Losing weight without yo-yo effect: with intermittent fasting and the right fats.

Posted in Body and Soul - Body Print

Choose between the “16:8” or “2:5” intermittent fasting method and go for adapted food.

As soon as the warm season begins, a look in the full-body mirror becomes critical - and the trend towards fasting becomes popular again. Surprisingly, also some types of fat can help us in this process of getting slimmer...

When it comes to fasting, the so-called "intermittent fasting" is currently very much in vogue.

Instead of having to adhere to strict dietary rules for weeks on end - and then possibly falling into the dreaded yoyo effect afterwards - interval fasting involves daily meal breaks or whole fasting days per week. In this way the body “learns” to live on its fat reserves.

In addition, new studies show an even more far-reaching positive effect of intermittent fasting: biorhythm, insulin and glucose levels and intestinal flora normalize.

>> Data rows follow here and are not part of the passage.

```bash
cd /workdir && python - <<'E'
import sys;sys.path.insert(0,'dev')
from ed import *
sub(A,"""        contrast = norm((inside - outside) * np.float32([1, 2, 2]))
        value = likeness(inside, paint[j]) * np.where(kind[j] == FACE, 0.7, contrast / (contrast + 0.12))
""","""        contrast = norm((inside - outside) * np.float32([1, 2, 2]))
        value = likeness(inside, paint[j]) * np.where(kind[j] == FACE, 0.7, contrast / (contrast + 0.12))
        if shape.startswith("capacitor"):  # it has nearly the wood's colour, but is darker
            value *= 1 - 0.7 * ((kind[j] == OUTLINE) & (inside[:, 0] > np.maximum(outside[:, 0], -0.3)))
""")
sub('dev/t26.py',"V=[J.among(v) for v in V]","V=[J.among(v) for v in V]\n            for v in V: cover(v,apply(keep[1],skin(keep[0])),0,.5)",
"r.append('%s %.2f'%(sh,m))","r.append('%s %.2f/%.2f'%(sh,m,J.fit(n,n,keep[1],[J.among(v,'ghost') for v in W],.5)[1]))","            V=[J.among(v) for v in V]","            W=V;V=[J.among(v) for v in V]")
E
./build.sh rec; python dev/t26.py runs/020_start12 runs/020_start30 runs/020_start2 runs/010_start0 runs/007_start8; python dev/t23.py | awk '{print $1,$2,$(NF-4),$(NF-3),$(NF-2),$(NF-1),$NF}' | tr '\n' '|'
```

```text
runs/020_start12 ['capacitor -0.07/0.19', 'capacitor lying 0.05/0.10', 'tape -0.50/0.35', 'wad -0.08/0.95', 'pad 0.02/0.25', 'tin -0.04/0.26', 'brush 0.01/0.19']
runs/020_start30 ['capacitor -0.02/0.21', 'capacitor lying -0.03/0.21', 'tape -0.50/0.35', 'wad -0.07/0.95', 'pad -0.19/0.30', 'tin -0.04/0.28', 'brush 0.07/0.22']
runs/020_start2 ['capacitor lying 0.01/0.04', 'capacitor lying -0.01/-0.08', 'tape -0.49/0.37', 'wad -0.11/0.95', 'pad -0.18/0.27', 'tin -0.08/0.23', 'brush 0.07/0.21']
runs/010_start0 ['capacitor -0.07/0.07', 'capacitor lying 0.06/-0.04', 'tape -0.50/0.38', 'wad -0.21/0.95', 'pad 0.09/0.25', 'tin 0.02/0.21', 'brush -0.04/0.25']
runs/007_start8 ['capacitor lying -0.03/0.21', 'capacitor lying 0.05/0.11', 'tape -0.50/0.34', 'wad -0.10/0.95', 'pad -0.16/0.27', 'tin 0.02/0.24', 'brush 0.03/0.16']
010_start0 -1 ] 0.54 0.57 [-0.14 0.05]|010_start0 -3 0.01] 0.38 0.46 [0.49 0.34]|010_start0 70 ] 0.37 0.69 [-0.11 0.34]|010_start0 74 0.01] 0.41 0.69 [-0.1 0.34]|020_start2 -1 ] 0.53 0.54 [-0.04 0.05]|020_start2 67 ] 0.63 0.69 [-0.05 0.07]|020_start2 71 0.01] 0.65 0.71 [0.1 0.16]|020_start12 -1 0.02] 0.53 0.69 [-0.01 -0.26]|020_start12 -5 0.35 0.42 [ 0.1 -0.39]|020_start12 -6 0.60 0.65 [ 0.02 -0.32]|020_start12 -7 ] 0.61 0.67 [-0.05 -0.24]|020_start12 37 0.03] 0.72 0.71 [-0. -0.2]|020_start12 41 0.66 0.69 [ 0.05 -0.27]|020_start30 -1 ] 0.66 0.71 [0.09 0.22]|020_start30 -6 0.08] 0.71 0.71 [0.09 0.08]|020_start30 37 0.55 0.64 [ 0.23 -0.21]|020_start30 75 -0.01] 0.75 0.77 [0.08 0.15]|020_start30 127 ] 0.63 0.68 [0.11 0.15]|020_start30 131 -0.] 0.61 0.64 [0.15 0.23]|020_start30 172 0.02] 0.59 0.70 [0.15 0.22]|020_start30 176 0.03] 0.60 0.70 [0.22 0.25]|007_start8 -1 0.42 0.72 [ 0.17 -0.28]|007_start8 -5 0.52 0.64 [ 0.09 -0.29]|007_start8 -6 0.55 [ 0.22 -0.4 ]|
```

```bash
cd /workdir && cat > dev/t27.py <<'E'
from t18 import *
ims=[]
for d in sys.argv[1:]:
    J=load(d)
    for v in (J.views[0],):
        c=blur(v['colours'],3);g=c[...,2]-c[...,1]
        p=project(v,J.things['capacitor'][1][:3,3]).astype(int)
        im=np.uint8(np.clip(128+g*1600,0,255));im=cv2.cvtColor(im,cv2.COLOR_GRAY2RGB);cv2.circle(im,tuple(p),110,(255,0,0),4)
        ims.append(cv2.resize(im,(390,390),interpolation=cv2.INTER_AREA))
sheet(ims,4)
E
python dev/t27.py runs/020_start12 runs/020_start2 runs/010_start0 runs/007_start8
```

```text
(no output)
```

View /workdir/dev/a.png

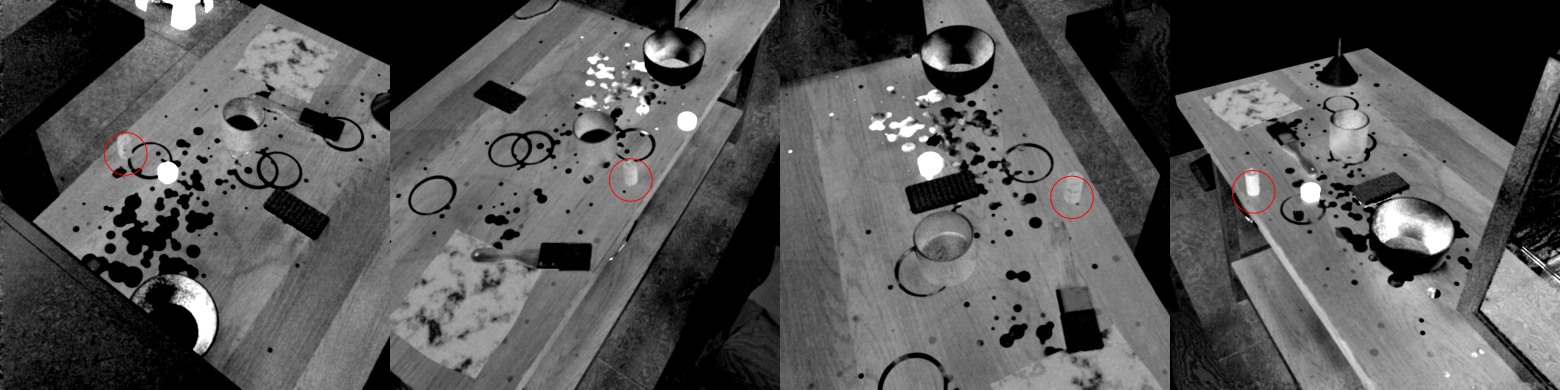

Cholesterol, interleukins, triglycerides and inflammation markers in the blood decrease. Thus, interval fasting helps against obesity, cardiovascular diseases and type 2 diabetes.

Depending on what type you are and what your daily routine is, you can choose between two rhythms. In the “16:8” variant, you pause with your food intake for 16 hours overnight by either skipping the early or the late meal (as an example 16-8 o'clock or 18-10 o'clock or 20-12 o'clock, etc.) and eating normally for the remaining 8 hours.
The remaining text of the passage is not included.